Bashir says talks on Sudan’s border states’ conflict must not cross “redlines”
September 25, 2011 (KHARTOUM) – The Sudanese president Omer Hassan al-Bashir has asserted that any settlement to the ongoing conflict in the country’s border states of South Kordofan and Blue Nile must not overstep the existing provisions of the Comprehensive Peace Agreement (CPA).
South Kordofan and Blue Nile, which border the newly independent Republic of South Sudan, descended into violence in June and September respectively after clashes erupted between the Sudanese Army (SAF) and fighters of the armed opposition Sudan People’s Liberation Movement North (SPLM-N).
In the CPA, which ended more than two decades of Sudan’s north-south civil wars in 2005 and paved the way for South Sudan’s secession in July this year, the two states were accorded a special protocol stipulating security arrangements to demobilize or integrate SPLM-N combatants, who fought alongside the south in the war.

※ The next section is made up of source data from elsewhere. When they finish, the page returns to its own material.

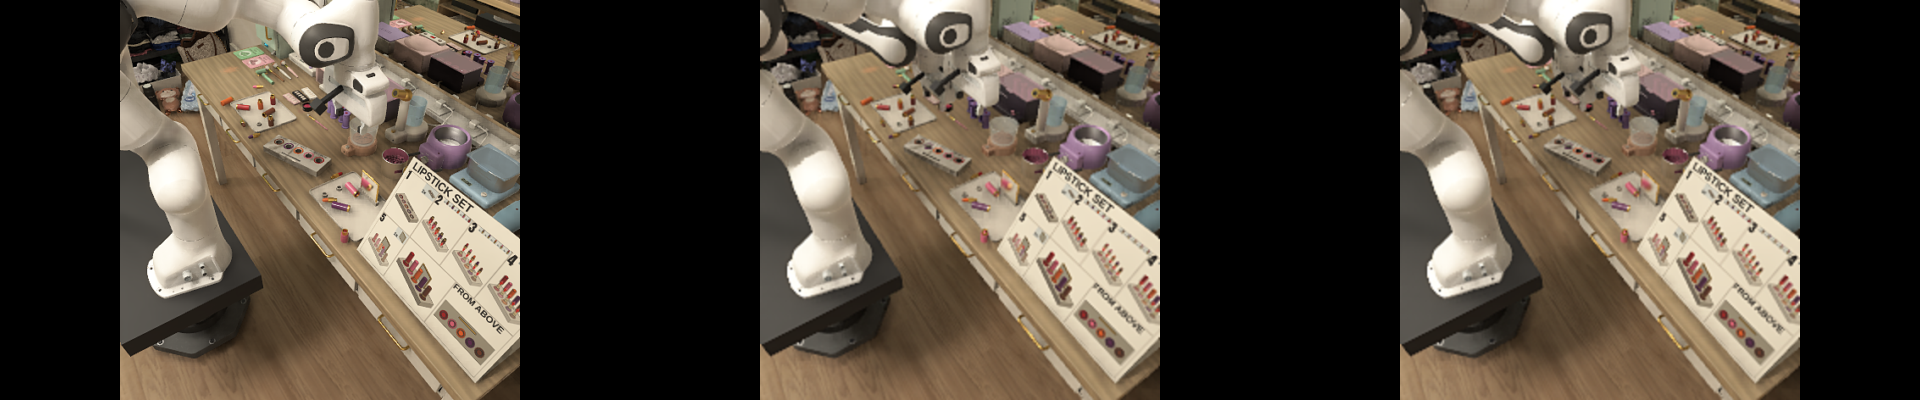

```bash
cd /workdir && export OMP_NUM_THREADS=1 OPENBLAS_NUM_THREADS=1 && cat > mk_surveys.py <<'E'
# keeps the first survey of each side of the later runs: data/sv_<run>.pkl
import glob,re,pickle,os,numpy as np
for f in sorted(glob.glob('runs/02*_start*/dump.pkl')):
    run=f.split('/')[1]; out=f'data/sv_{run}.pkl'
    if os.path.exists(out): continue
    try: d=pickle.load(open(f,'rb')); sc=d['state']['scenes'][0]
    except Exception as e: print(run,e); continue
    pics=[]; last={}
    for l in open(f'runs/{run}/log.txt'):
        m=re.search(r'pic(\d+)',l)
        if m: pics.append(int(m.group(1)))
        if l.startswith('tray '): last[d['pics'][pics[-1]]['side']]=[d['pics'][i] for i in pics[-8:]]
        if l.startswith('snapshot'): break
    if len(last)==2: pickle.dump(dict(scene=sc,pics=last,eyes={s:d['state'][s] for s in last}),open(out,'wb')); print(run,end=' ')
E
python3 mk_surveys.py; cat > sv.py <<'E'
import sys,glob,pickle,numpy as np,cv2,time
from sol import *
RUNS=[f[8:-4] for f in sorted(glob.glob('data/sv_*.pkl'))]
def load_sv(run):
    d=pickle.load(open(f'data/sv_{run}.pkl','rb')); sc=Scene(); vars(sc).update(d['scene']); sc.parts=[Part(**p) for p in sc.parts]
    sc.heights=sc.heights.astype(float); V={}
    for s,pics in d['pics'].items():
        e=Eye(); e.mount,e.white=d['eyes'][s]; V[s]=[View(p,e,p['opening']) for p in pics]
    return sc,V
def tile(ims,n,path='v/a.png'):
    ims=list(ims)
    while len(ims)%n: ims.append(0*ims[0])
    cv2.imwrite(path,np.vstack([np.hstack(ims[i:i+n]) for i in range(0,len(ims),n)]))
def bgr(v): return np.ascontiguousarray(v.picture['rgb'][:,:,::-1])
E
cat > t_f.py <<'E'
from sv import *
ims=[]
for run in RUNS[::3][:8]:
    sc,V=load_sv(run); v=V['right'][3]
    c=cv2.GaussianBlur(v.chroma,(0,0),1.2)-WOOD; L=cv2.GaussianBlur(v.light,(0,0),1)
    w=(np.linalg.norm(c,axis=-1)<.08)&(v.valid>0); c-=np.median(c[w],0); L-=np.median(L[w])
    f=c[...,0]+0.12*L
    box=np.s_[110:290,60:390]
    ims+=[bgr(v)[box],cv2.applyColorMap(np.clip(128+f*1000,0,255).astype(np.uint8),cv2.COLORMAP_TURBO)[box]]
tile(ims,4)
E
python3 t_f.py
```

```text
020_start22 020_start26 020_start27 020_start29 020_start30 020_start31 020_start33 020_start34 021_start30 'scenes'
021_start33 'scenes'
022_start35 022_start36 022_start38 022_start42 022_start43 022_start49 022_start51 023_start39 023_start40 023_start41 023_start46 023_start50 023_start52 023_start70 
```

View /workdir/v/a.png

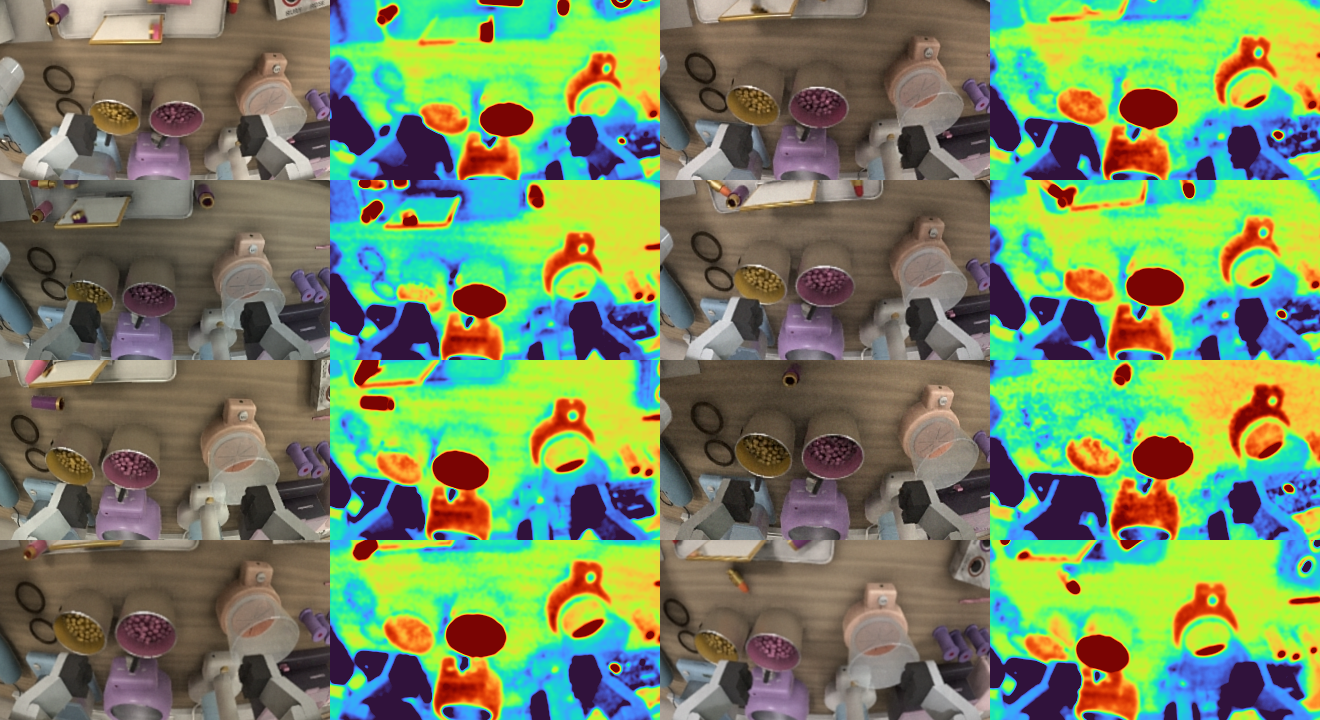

While the CPA gave South Sudan a vote on independence, the South’s erstwhile allies in South Kordofan and Blue Nile were left orphaned with only a vote called “popular consultation” to gauge local satisfaction with the implementation of the agreement.
In an interview published on Sunday by the London-based Asharq al-Awsat newspaper, Al-Bashir indicated his government’s willingness to seek a negotiated settlement to the crisis, but he stressed that such settlement must not cross the “redlines.”
“It is for the sake of peace that we have lost a dear part of Sudan [the south] and therefore we will support and stand behind any efforts to achieve peace. But there are redlines that cannot be crossed,” he was quoted.
According to the Sudanese president, the redline lies in negotiating on any basis other than the provisions already existing in the CPA.
“We will not seek any new thing unless we implement what has already been agreed,” he declared.
In early July, the Sudanese president disavowed a framework agreement signed by Nafei Ali Nafei, NCP deputy chairman and presidential assistant, on 28 June with the SPLM-N chairman Malik Agar in the Ethiopian capital Addis Ababa.
Addis Ababa deal, as it has become to be known, laid the foundation for new security arrangements in the two states and recognition of the SPLM-N as a legal political party in the north.
The Sudanese government later banned the SPLM-N, saying a political force should lay down arms before to be authorized as political party. Khartoum argues that the registered SPLM is no longer part of the current Sudan, since the independence of South Sudan.
Addressing the UN General Assembly (UNGA) on 23 September, South Sudan’s president Salva Kiir Mayardit called on the Sudanese government to seek a negotiated settlement to the crisis in the two states and reinstate commitment to Addis Ababa deal rejected by President Bashir.
Foreign conspiracy
In the same interview, the Sudanese president said that what was happening in Blue Nile and South Kordofan is a “conspiracy” to change the government in Sudan.
According to al-Bashir, it is now clear that the failure to implement the CPA’s security arrangements in South Kordofan and Blue Nile was premeditated in order to “create a nucleus” for rebellion in the country.
“We believe this is a foreign plot to change the government and we know who is standing behind it,” he said.
Earlier this month, the Sudanese government lodged a complaint to the UN Security Council accusing South Sudan of supporting the rebellion in South Kordofan and Blue Nile.
In his address to the UNGA, Salva Kiir reaffirmed the south’s denial to this charge, saying that his country fully adheres to respect for sovereignty and would not interfere in any domestic conflict in Sudan.